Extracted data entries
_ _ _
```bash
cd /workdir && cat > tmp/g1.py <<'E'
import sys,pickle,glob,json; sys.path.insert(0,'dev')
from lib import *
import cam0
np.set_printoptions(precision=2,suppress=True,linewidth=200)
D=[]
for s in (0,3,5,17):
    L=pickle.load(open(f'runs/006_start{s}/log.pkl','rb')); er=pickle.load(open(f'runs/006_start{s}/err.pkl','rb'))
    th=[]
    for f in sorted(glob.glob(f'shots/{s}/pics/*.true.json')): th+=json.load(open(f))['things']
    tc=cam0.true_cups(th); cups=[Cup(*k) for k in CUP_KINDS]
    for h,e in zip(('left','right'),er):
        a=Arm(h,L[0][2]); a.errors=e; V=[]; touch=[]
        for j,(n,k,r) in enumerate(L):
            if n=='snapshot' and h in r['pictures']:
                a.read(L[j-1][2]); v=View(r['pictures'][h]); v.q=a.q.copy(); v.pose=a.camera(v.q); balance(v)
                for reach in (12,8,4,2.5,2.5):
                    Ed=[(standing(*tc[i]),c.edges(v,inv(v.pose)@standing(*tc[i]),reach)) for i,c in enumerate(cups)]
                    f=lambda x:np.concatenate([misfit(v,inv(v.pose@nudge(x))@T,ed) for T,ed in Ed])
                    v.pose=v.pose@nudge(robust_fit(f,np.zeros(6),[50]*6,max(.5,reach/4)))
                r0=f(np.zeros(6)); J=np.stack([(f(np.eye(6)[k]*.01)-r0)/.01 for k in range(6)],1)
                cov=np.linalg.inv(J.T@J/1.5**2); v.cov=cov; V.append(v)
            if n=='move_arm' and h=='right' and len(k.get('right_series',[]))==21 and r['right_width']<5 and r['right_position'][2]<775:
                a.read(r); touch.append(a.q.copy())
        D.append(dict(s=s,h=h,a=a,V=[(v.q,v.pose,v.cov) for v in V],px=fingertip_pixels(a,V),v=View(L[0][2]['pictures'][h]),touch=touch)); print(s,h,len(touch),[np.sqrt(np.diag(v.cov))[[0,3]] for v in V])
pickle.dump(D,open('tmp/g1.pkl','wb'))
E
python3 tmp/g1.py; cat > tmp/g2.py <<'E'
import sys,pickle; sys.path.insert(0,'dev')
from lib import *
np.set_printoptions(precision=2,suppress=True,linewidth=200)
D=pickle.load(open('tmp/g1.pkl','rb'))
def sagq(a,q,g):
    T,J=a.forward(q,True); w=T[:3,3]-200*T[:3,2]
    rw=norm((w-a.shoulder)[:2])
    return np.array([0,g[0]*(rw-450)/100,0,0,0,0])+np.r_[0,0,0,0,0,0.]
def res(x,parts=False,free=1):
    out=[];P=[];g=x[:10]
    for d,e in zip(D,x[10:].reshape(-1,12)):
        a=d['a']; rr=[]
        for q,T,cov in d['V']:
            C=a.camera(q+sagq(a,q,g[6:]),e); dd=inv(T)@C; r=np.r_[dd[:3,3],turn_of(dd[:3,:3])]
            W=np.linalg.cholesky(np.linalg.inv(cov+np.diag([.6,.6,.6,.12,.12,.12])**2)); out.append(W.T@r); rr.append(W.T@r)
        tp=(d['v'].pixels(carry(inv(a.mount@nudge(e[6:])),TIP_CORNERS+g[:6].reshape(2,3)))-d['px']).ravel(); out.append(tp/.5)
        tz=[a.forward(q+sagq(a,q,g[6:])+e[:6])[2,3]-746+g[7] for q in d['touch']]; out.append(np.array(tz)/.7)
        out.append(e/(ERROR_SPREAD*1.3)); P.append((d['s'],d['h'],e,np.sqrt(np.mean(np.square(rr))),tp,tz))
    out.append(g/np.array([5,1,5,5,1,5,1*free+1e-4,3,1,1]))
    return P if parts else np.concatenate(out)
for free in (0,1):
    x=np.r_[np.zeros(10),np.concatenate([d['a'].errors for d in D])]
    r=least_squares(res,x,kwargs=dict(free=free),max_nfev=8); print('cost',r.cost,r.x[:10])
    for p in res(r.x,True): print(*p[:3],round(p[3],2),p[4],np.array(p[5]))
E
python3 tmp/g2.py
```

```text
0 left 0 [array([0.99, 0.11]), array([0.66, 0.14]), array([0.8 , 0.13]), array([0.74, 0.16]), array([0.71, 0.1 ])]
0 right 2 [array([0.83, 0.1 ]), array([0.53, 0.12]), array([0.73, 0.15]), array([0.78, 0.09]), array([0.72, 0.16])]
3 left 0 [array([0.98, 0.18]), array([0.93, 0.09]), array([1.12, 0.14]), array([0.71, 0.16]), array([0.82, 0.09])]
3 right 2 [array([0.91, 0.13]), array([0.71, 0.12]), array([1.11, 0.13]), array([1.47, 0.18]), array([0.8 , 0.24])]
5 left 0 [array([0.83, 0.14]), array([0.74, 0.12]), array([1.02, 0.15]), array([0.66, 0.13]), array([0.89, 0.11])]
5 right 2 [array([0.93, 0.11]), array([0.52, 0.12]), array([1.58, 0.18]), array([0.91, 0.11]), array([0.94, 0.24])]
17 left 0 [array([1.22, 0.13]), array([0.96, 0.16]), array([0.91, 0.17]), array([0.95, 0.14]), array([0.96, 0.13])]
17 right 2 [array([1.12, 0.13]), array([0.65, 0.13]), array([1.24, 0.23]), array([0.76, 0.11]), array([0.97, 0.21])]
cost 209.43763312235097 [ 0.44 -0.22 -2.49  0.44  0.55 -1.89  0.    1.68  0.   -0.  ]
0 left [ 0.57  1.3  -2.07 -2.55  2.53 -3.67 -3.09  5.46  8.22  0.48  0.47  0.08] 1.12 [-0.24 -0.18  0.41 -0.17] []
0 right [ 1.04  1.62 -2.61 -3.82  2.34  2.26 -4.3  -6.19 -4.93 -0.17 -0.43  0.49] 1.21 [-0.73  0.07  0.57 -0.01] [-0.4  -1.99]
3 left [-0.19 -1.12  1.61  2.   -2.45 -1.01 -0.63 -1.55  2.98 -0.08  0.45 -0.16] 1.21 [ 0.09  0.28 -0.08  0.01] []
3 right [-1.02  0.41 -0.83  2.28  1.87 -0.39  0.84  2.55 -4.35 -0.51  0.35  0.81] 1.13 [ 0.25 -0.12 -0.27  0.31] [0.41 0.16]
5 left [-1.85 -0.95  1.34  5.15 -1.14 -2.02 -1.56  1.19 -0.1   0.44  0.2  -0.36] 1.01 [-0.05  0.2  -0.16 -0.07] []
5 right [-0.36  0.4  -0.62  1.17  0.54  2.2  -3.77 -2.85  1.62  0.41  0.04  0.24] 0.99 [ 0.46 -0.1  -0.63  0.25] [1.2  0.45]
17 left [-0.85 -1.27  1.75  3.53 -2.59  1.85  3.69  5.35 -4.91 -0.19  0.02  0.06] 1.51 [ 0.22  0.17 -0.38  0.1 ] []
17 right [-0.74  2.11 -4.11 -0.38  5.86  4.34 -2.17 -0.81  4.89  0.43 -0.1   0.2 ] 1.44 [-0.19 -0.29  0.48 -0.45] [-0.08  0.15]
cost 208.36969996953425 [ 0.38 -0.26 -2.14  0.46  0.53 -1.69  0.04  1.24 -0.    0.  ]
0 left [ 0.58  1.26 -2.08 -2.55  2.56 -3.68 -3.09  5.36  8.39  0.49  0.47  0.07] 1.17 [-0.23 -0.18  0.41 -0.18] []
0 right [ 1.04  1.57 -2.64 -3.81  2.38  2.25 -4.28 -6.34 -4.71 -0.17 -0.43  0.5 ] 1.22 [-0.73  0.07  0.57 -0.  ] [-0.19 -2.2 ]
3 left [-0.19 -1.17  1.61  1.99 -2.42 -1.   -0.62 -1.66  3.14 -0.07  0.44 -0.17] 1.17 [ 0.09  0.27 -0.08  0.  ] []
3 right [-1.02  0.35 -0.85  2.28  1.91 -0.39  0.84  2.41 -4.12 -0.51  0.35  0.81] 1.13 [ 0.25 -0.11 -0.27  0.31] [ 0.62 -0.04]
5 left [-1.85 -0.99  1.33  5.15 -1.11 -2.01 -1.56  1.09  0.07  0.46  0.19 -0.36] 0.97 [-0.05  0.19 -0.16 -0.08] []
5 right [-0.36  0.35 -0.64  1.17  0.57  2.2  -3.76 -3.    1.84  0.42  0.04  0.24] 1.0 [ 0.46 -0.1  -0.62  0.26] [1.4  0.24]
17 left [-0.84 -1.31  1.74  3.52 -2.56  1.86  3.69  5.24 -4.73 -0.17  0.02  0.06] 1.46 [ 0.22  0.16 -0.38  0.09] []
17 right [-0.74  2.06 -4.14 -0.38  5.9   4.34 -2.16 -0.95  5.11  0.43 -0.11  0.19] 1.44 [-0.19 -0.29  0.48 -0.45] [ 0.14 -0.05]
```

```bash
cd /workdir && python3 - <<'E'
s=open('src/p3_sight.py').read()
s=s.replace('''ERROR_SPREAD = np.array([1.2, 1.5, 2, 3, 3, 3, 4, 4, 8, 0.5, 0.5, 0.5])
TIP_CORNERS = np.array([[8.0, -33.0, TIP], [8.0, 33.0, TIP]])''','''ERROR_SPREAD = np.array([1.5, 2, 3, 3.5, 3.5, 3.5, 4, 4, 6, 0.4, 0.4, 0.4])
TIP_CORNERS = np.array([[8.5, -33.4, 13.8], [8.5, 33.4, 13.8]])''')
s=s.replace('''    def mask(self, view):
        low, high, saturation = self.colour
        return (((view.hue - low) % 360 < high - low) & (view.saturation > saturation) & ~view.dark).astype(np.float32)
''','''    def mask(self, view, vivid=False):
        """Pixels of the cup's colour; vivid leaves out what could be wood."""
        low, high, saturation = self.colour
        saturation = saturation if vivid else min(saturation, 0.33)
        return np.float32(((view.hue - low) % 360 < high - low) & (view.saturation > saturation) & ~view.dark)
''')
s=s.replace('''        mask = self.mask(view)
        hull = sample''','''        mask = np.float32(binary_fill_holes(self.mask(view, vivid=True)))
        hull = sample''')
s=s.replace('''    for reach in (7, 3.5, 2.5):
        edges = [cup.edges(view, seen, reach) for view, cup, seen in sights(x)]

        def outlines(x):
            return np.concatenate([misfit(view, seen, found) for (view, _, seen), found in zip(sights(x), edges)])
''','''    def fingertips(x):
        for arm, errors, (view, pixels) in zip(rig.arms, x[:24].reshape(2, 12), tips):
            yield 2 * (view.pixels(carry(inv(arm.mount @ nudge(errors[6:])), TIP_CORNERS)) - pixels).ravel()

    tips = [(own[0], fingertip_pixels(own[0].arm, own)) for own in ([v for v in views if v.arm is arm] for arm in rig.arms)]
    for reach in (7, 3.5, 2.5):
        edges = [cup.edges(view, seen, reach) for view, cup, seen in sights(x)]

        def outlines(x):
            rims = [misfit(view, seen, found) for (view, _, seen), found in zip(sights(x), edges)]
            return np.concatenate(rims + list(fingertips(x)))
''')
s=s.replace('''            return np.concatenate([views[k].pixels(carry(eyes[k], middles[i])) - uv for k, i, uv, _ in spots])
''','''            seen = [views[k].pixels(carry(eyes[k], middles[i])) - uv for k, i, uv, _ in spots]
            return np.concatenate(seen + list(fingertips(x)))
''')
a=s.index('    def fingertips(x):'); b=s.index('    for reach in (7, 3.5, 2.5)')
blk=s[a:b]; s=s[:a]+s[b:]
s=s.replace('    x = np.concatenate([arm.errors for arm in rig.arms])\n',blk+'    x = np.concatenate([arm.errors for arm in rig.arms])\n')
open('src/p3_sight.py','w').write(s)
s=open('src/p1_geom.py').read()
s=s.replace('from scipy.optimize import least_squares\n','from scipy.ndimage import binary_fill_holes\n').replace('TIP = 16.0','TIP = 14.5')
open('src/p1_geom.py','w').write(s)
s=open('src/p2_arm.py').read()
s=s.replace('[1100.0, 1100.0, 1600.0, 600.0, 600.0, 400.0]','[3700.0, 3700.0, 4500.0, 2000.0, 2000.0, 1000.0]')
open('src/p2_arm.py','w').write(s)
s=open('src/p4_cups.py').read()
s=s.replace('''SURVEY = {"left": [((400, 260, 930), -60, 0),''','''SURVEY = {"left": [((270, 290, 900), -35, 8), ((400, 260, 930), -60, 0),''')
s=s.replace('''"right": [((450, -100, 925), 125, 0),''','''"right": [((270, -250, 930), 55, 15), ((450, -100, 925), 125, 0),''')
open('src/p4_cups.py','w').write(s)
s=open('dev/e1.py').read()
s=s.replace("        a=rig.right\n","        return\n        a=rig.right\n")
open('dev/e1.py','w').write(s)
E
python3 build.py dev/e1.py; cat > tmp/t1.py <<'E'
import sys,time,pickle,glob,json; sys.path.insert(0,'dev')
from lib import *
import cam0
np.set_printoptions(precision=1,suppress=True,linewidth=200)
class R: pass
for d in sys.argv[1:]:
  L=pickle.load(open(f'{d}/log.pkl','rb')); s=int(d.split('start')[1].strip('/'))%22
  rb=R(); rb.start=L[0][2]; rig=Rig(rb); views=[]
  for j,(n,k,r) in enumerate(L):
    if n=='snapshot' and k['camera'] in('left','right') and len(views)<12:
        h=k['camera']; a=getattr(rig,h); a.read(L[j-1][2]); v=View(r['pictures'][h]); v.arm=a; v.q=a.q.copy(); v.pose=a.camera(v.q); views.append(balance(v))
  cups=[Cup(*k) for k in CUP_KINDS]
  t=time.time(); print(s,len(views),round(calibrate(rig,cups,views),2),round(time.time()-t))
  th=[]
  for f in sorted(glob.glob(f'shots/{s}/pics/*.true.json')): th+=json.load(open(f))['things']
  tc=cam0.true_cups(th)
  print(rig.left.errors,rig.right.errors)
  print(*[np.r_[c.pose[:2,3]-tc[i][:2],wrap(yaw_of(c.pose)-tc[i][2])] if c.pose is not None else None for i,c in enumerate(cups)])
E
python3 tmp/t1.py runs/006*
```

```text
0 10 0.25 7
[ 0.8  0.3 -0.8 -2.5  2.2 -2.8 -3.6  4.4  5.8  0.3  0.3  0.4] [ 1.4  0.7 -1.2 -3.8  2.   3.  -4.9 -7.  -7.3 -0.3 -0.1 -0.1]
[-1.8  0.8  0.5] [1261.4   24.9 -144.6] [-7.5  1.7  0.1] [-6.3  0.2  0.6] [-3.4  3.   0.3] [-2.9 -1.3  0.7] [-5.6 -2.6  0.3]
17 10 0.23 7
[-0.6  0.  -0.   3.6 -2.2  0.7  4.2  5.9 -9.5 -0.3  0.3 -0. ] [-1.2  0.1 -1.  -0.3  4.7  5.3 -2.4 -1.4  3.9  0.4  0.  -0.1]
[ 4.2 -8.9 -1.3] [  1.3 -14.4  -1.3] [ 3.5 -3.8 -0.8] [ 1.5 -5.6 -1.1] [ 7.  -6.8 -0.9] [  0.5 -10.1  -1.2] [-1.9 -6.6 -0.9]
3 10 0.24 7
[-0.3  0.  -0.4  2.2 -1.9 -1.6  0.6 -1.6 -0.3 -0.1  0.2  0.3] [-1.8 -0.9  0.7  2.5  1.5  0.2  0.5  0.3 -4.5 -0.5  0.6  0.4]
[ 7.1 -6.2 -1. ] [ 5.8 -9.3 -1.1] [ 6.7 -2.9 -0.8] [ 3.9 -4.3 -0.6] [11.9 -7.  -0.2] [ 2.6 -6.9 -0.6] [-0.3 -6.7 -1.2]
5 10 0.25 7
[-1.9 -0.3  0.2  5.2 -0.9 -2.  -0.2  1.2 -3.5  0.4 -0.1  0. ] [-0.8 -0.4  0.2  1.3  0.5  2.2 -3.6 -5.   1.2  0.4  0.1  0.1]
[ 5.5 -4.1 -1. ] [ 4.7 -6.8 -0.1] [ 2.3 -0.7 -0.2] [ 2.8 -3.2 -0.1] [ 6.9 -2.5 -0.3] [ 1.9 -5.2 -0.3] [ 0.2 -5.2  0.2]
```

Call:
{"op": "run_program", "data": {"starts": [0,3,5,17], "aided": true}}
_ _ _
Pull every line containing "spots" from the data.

s=s.replace('''            return np.concatenate([views[k].pixels(carry(eyes[k], middles[i])) - uv for k, i, uv, _ in spots])
''','''            seen = [views[k].pixels(carry(eyes[k], middles[i])) - uv for k, i, uv, _ in spots]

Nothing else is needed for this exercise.